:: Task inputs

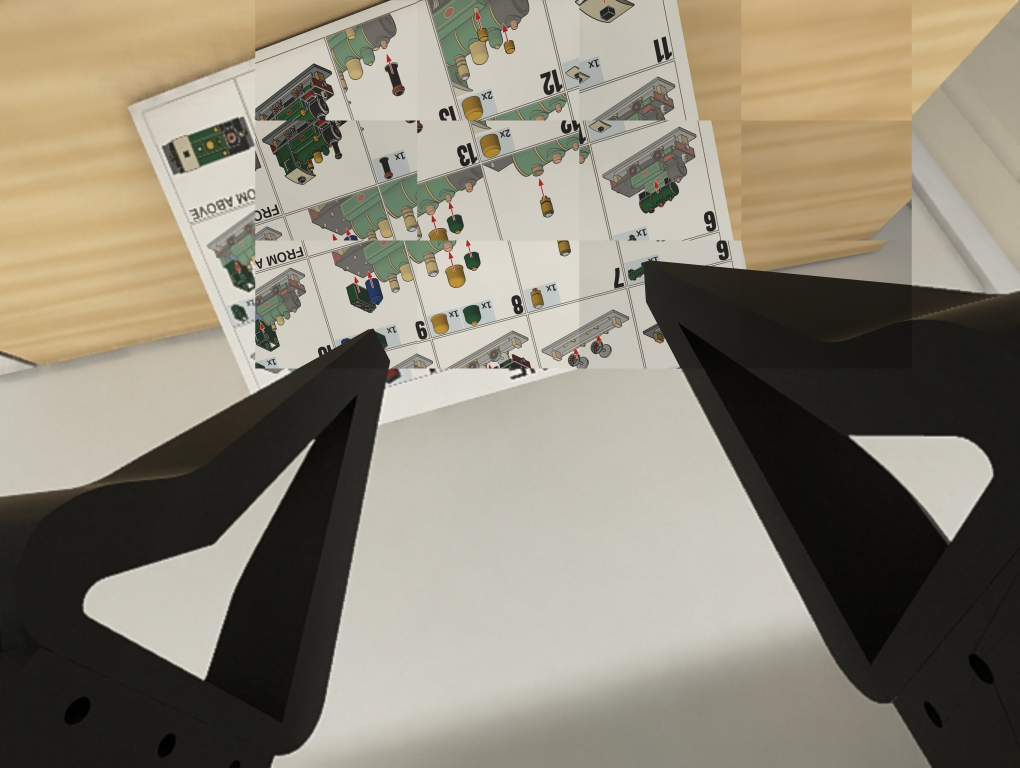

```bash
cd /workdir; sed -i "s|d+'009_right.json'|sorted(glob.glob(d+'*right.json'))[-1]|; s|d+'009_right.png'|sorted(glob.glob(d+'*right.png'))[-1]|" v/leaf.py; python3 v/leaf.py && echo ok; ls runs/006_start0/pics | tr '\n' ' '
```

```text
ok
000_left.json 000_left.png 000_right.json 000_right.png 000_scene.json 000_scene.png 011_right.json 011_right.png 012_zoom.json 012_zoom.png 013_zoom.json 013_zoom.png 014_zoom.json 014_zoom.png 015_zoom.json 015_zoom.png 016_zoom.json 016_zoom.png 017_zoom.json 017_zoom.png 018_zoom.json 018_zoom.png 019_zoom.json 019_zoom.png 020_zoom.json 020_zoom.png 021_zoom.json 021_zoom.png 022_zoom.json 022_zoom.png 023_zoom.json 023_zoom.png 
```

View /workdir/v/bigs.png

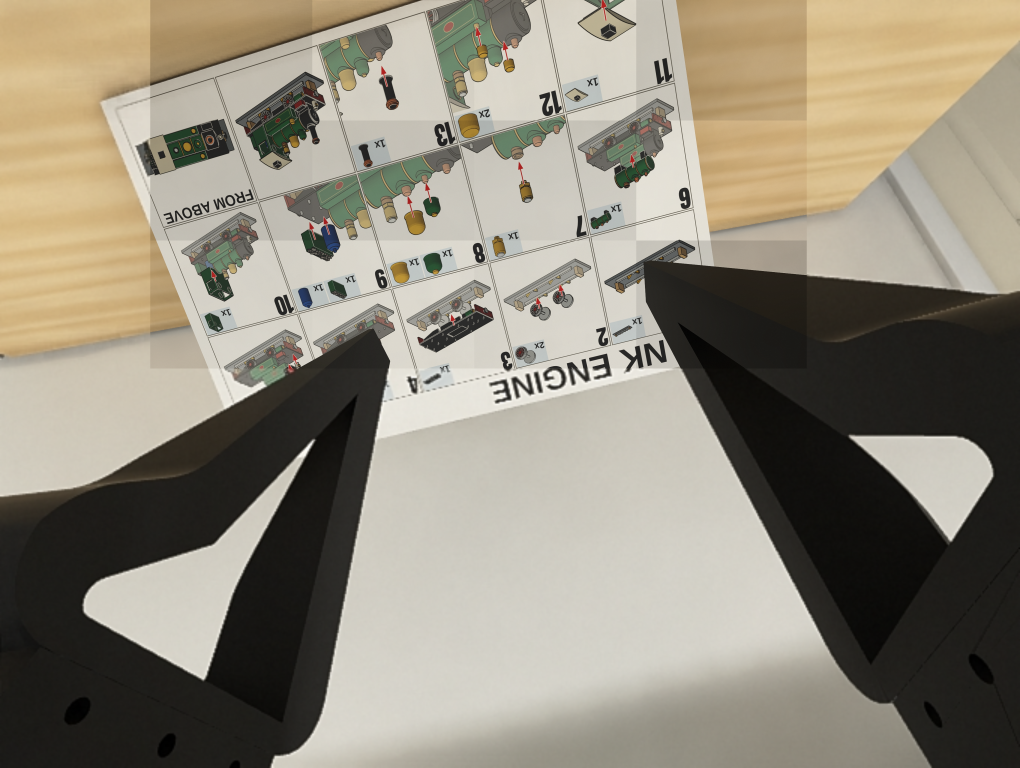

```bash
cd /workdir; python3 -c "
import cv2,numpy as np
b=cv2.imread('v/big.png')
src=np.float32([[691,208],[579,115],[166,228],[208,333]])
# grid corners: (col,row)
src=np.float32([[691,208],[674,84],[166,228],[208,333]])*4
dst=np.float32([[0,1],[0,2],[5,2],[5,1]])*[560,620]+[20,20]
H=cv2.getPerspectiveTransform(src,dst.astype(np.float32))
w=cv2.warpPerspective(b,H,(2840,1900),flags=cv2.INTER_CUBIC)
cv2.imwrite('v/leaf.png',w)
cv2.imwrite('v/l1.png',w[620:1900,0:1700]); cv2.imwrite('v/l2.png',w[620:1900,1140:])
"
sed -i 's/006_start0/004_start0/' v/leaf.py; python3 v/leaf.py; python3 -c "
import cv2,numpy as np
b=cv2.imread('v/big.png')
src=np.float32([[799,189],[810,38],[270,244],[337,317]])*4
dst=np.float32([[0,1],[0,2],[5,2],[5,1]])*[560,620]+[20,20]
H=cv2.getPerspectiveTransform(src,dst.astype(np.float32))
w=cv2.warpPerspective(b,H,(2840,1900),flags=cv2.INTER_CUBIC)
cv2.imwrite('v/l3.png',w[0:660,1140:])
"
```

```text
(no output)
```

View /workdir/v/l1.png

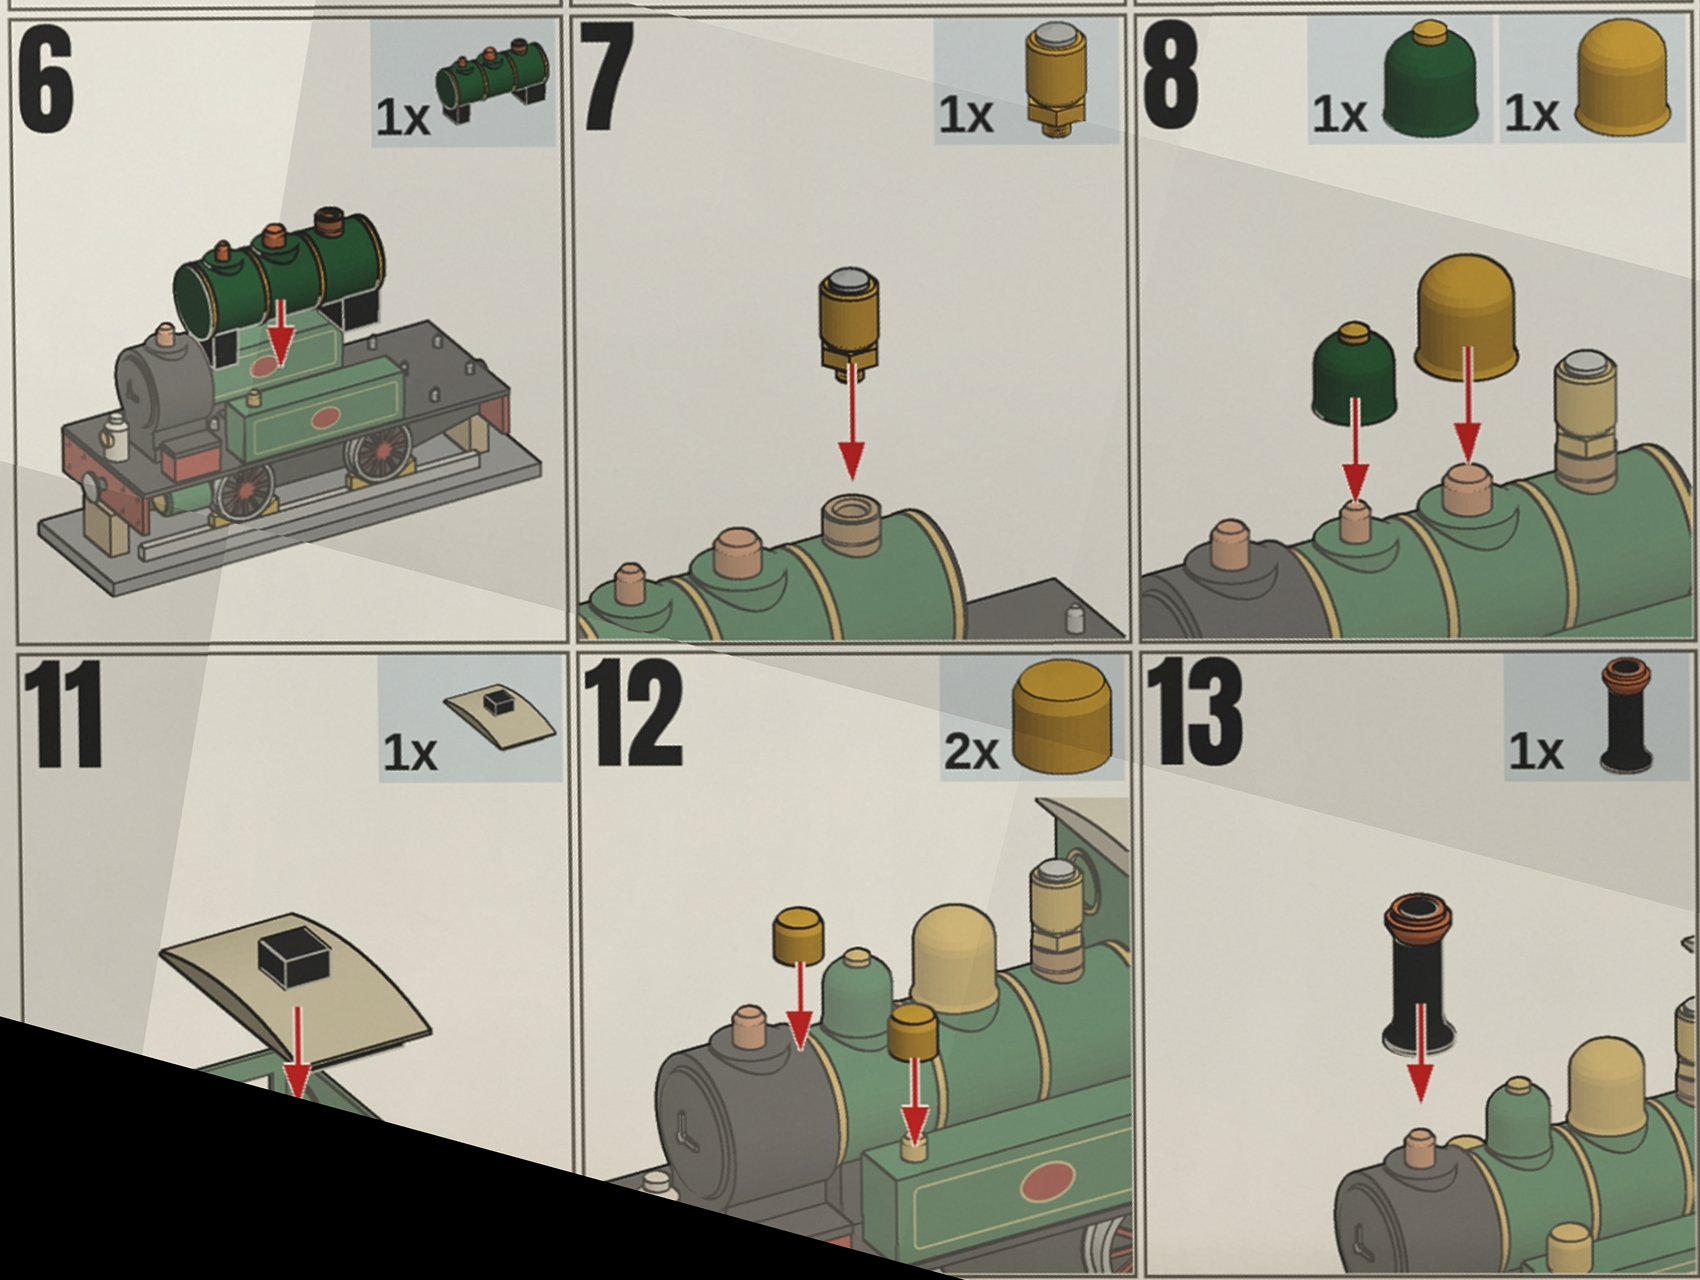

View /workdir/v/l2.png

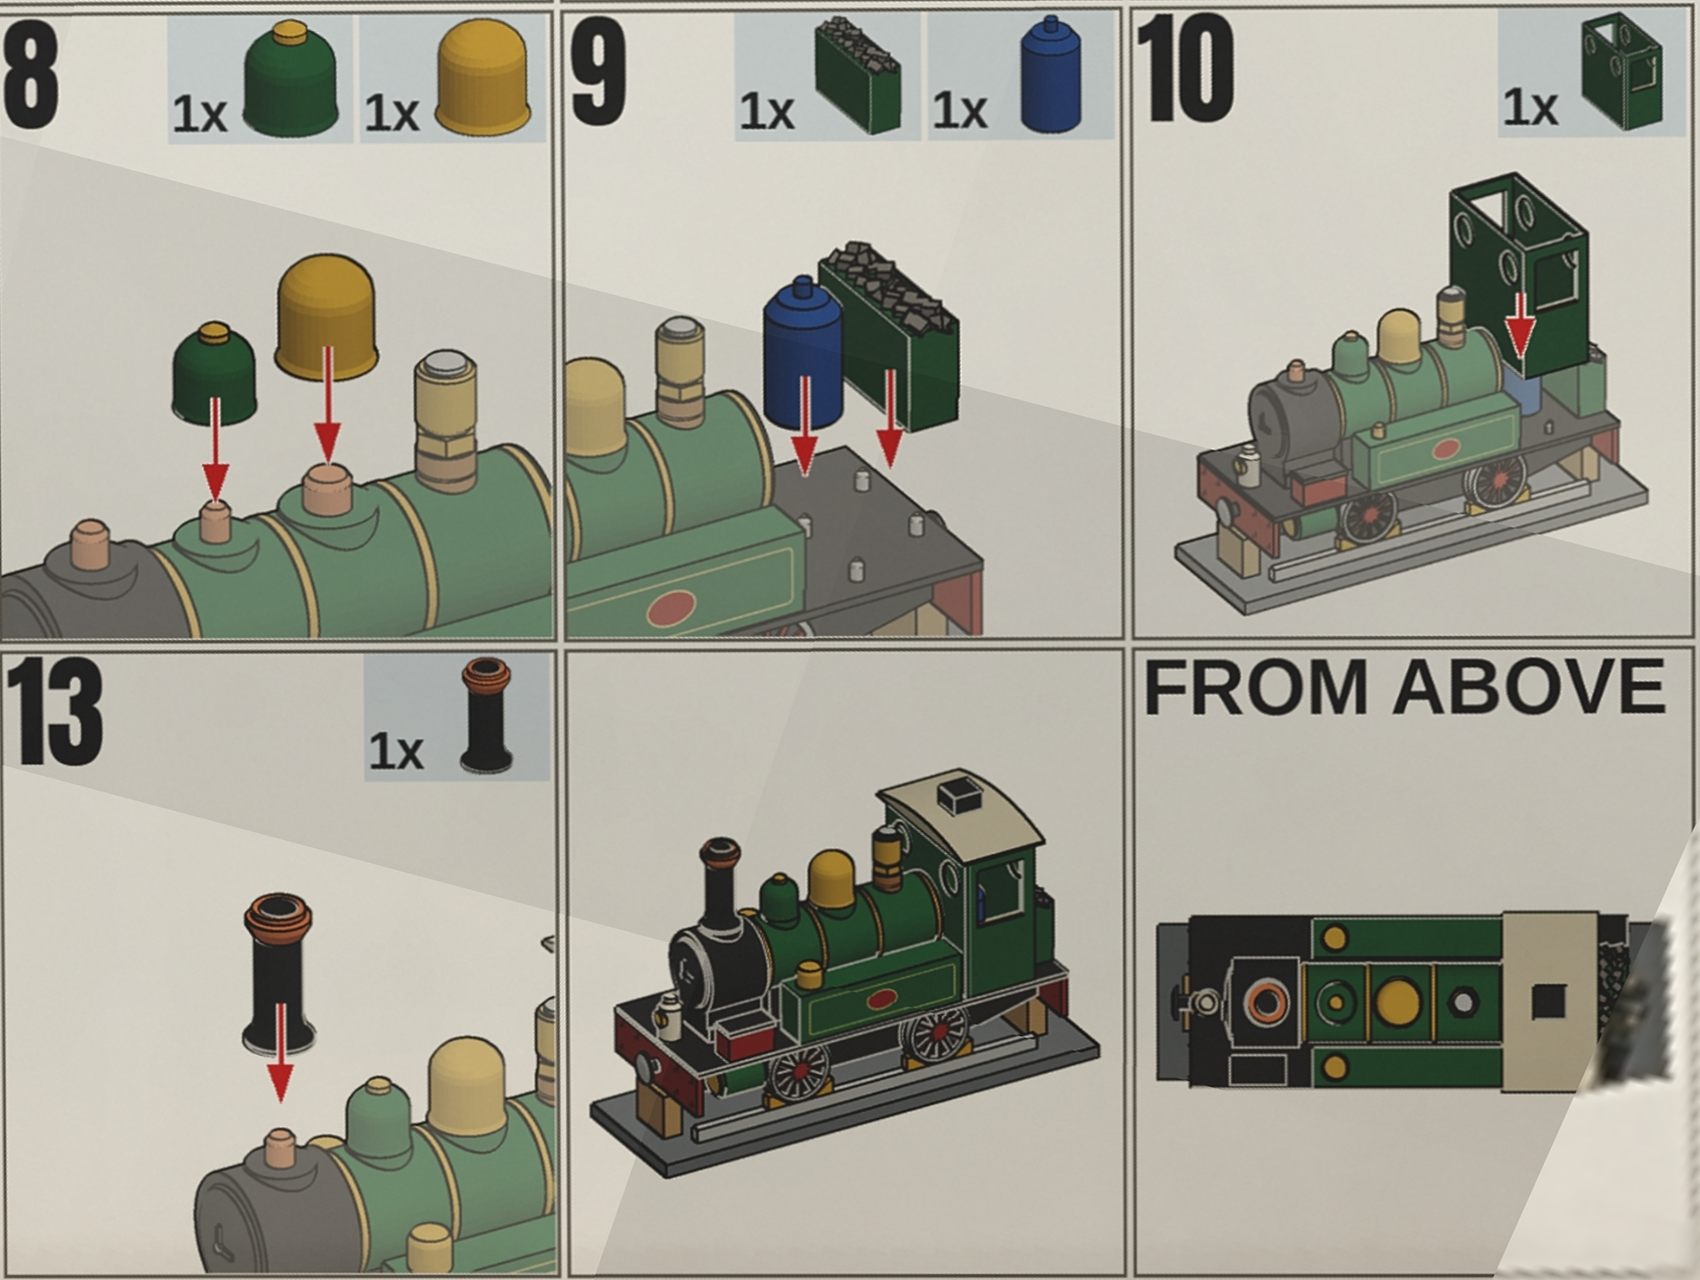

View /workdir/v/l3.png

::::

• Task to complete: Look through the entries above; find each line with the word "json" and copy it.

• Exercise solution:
cd /workdir; sed -i "s|d+'009_right.json'|sorted(glob.glob(d+'*right.json'))[-1]|; s|d+'009_right.png'|sorted(glob.glob(d+'*right.png'))[-1]|" v/leaf.py; python3 v/leaf.py && echo ok; ls runs/006_start0/pics | tr '\n' ' '
000_left.json 000_left.png 000_right.json 000_right.png 000_scene.json 000_scene.png 011_right.json 011_right.png 012_zoom.json 012_zoom.png 013_zoom.json 013_zoom.png 014_zoom.json 014_zoom.png 015_zoom.json 015_zoom.png 016_zoom.json 016_zoom.png 017_zoom.json 017_zoom.png 018_zoom.json 018_zoom.png 019_zoom.json 019_zoom.png 020_zoom.json 020_zoom.png 021_zoom.json 021_zoom.png 022_zoom.json 022_zoom.png 023_zoom.json 023_zoom.png 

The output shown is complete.